Ghrelin deficiency sex-dependently affects food intake, glucose tolerance, and adipose and hepatic gene expression in mice - Nederlandse Vereniging voor Endocrinologie

Binge-eating disorder (BED) is the most prevalent eating disorder diagnosed, affecting more women than men. It is characterised by binge-eating episodes: rapid consumption of large amounts of food, regardless of caloric need. Ghrelin stimulates both appetite and reward signalling, and loss of its receptor, GHSR1a, reduces binge-eating behaviour in mice. Our aim was to examine the influence of ghrelin itself in a mouse model of binge-eating.
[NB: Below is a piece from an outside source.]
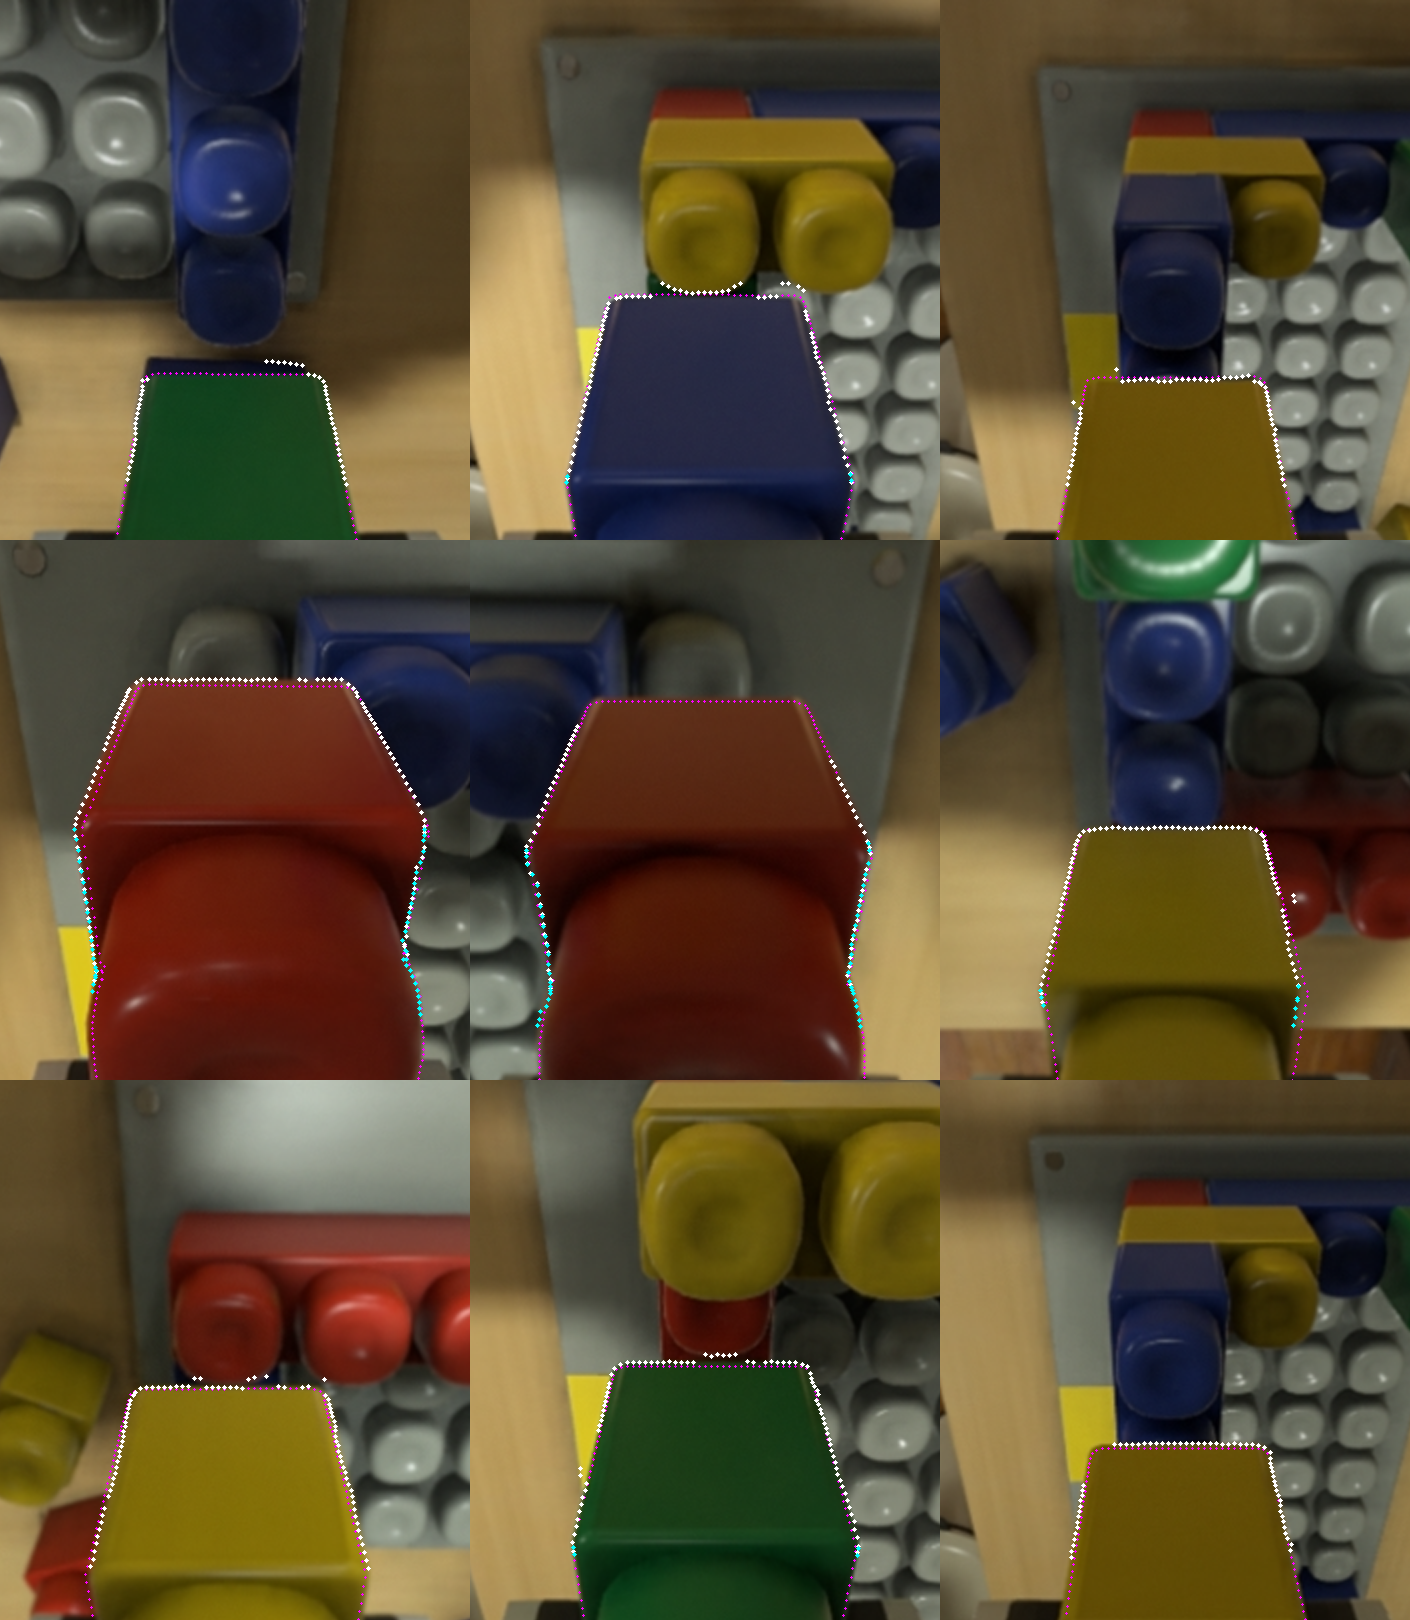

Male and female mice (5 weeks old) were housed individually in an indirect calorimetry system. Binge-like eating was induced by giving mice ad libitum chow, but time-restricted access to a Western-style diet (WD; 2h access, 3 days/week) in the light phase (B); control groups either received ad libitum chow (C), or ad libitum access to both diets (W). Food intake, body composition and white adipose tissue (WAT) gene expression were assessed.

On binge days, B mice ate up to 60% of their 24h caloric intake during the 2h WD access period. Subsequent dark phase chow intake was decreased in GKO males, whereas 24h chow intake was decreased in GKO females on non-binge days. As a result, on binge days, WD comprised a larger proportion of the 24h caloric intake of GKO B mice than WT B mice. This preference for WD was also seen in GKO W mice. Upon sacrifice, GKO B mice weighed less and had a lower lean body mass percentage than WT B mice. In C mice, body composition showed a genotype-sex interaction effect: GKO females had 3.1% more fat than in WT females, while there was no genotype effect in males. Glucose tolerance was improved in GKO males compared to WT males in the C and W groups, but no such effect was seen in the B group. Expression of genes involved in lipid processing, thermogenesis, and aging was regulated by genotype and sex in inguinal WAT and in liver.

In conclusion, these results suggest that ghrelin deficiency sex-dependently alters food intake, glucose homeostasis, and adipose and hepatic gene expression. These results add to the growing body of evidence that ghrelin signalling is sexually dimorphic.